Sea Ice Index Updates to v.3.0

In October 2012 Arctic sea ice doubled in extent.

As of October 20, 2017, NOAA@NSIDC Releases Sea Ice Index, Version 3.0

Text below from SII webpage explains the changes in versions.

NOAA@NSIDC is pleased to announce the release of Sea Ice Index Version 3 (V3). V3 changes the way the monthly average area and extent data values are calculated. The way monthly average area and extent images are created remains the same as in V2. All daily data remain the same as in V2.

The V3 method simply averages daily extent values, while the V2 method derived monthly average values from the gridded monthly-average concentration field. The change is in response to questions about what seemed to be an inconsistency between daily and monthly values. When users summed daily values, and then divided by number of days in a month to get a monthly average value, that number was different, and sometimes quite different, from the monthly average numbers we presented. Both the V2 and V3 methodologies are valid and defensible ways of representing passive microwave-derived sea ice concentration data, but the goal of this change is to better match the understanding of the user community as the product evolves through time.

Values will change slightly. V3 monthly average areas are slightly greater than those from V2. Conversely, V3 monthly average extents are slightly less than V2. Trends will change slightly as well. These are small changes, as the following images for March, over the entire time series, illustrate. Extent is on the left and area is on the right. Windnagel et al. (2017) offers additional analysis on why V3 areas are higher than V2 and V3 extents are lower than V2, along with a simple example. With the update to V3, there are no considerable differences in conclusions that can be made about the overall trends in sea ice area or extent.

Details are in this report: Sea Ice Index Version 3 Analysis. NSIDC Special Report 19.

The Sea Ice Index version 3 dataset is available here

Background:

Several posts at this blog compare results from MASIE and SII. Walt Meier, head of Sea Ice Index (SII) and colleagues did a comparison of the two datasets, published in October 2015. SII went from version 1 to v.2 in 2016, and then in January 2017 from v.2.0 to v.2.1, with some changes in past values.

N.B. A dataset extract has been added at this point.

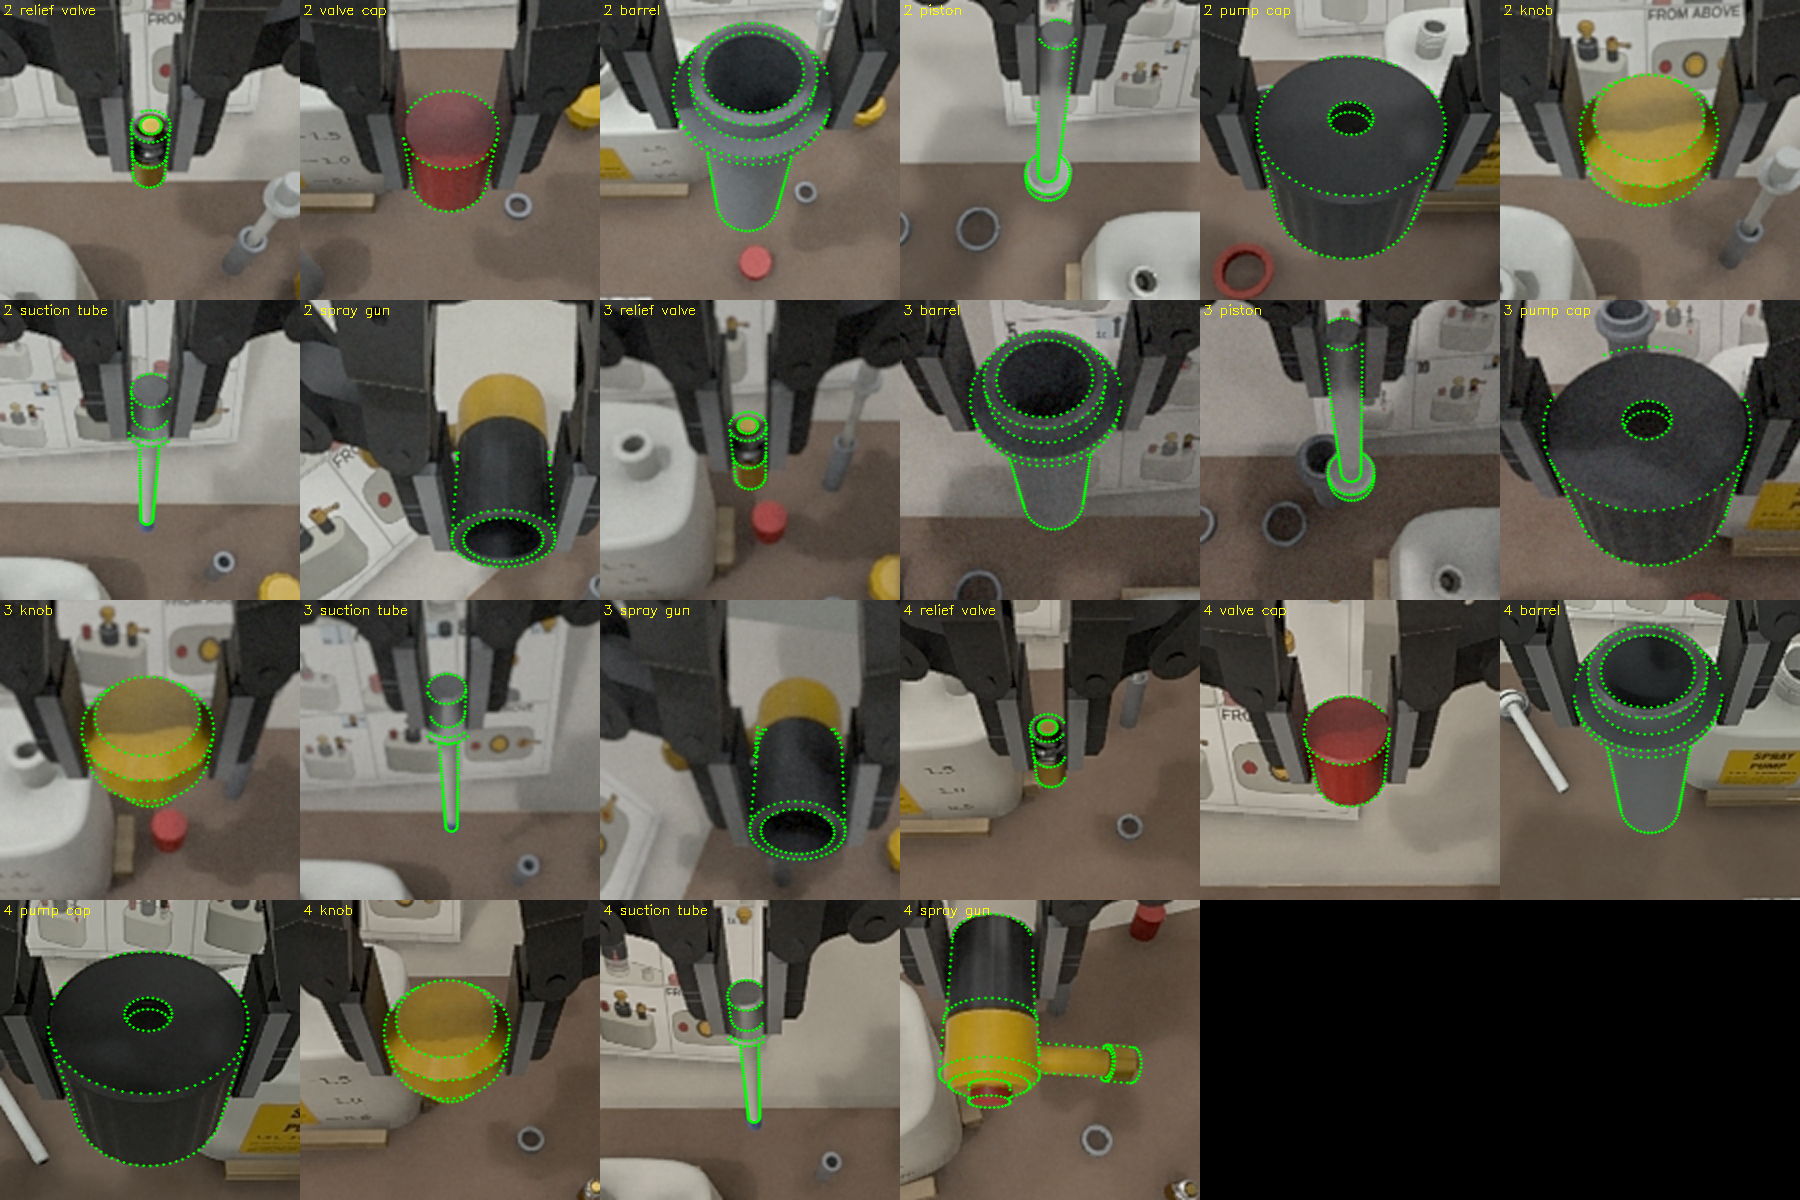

One of the biggest discrepancies in the past with previous SII versions arose in the Month of October, and it is timely that version 3.0 appears now. The dataset is now available with past calculations according to v3, and the past can be compared in advance of 2017 monthly results.

For comparison, the graphs below show October monthly averages for MASIE compared to SII v.2 and SII v.3., 2007 through 2016.

Click on image to enlarge.

It seems clear that SIIv.3 is a big improvement relative to MASIE. And as well, October 2017 results are coming in with the two datasets tracking quite closely.

MASIE: “high-resolution, accurate charts of ice conditions”
Walt Meier, NSIDC, October 2015 article in Annals of Glaciology.